Serius, Yoga junior kita?” tanya Kania dengan suara yang keras. Kania tidak percaya dengan yang ia dengar.


“Ya siapa lagi Ni,” Saras membalas.


“Yang culun itu?” tanya kembali Kania. Ia mencoba meyakinkan dirinya.


“Jahat ya lo,” Jessica mencubit lengan Kania sambil tersenyum malu.


“Udah ah, gue cabut dulu,” pamit Jessica lalu segera beranjak keluar.


“Jangan lupa nanti malam anterin gue lagi, besok gua berangkat soalnya,” sergah Saras mengingatkan.


“Siap bos.”


Begitu Jessica pergi, Kania menghadapkan tubuh Saras ke depannya. Wajah Kania tampak sangat serius.


“Itu beneran Jessica sama Yoga, kok bisa?” cecar Kania.


“Ya bisa lah Ni. Wong Yoga itu sepertinya sudah lama suka sama Jessica. Tugas-tugas Jessica saja dibantu sama dia. Mungkin baru belakangan ini Jessica sadar dan rasanya itu anak juga tertarik sama Yoga. Saya sering kok melihat mereka ngobrol berdua di taman kampus,” jelas Saras.


“Masa sih, kok gue enggak tau,” keluh Kania. Bibirnya cemberut. Ia jengkel, merasa kedua sahabatnya ini tidak terbuka.


“Deh dia ngambek. Sampeyannya dari kemarin ke mana aja. Sibuk banget sama cowok, udah dikasih satu masih tambah juga. Saya saja dari pertama masuk enggak ada-ada Ni,” sindir Saras sama jengkelnya seperti Kania.


“Apasih Sar. Lonya aja yang gila belajar. Muka lo jadi kaku sama serius banget. Coba pasang manja sedikit, perlihatkan aura sensual lo. Kasian noh si Ilham lo gantungin terus,” komentar Kania dengan ketus.


“Semprul,” Saras memukul dahi Kania, gemas dengan kelakuan sahabatnya ini.


“Dibilanginnya,” ucap Kania sambil mengaduh sambil mengusap dahinya.


Kania menghela napas. Ia membuang pandangnya ke samping. Menatap sela-sela ruangan dengan tatapan kosong.


“Enggak tau Sar,” jawabnya parau. Wajah Saras berubah lembut melihat Kania seperti ini. Ia yakin Kania sedang dalam masalah.


“Sar gue boleh cerita,” Saras mengangguk nenyilakan Kania memulai cerita.

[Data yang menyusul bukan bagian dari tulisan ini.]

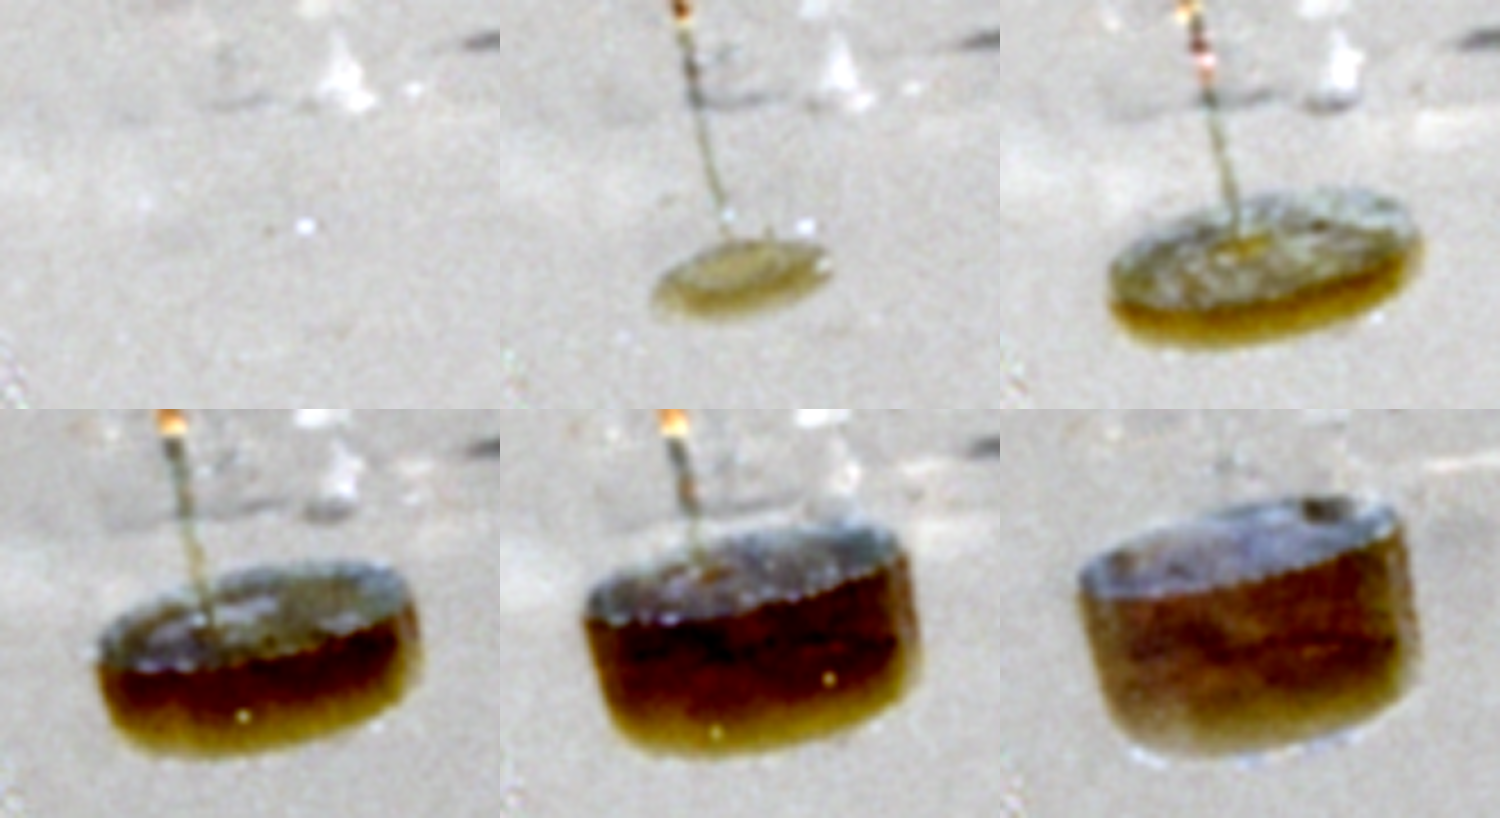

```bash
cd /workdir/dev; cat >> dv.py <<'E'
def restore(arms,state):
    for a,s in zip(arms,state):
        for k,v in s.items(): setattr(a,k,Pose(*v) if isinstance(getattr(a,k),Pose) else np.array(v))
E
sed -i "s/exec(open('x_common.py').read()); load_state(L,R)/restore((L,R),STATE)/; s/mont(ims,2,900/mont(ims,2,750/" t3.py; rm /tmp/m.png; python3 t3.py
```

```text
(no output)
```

Kania menceritakan segala rasa yang ada mengganjal hatinya belakangan ini. Ia mulai merasa hubungannya terasa datar. Rasanya semakin lama semakin sulit untuk dipertahankan. Ia tidak tahu apakah ke depannya ia akan terus bersama Dino atau tidak. Sedangkan hatinya belum siap berpisah dengan Dino. Beberapa kali ia coba tampik perasaan ini – ia coba berpikir mungkin karena rasa kecewanya yang terlalu egois selalu minta dituruti. Nanti juga hilang, pikirnya. Tapi bukannya hilang, perasaan ini justru semakin menderanya.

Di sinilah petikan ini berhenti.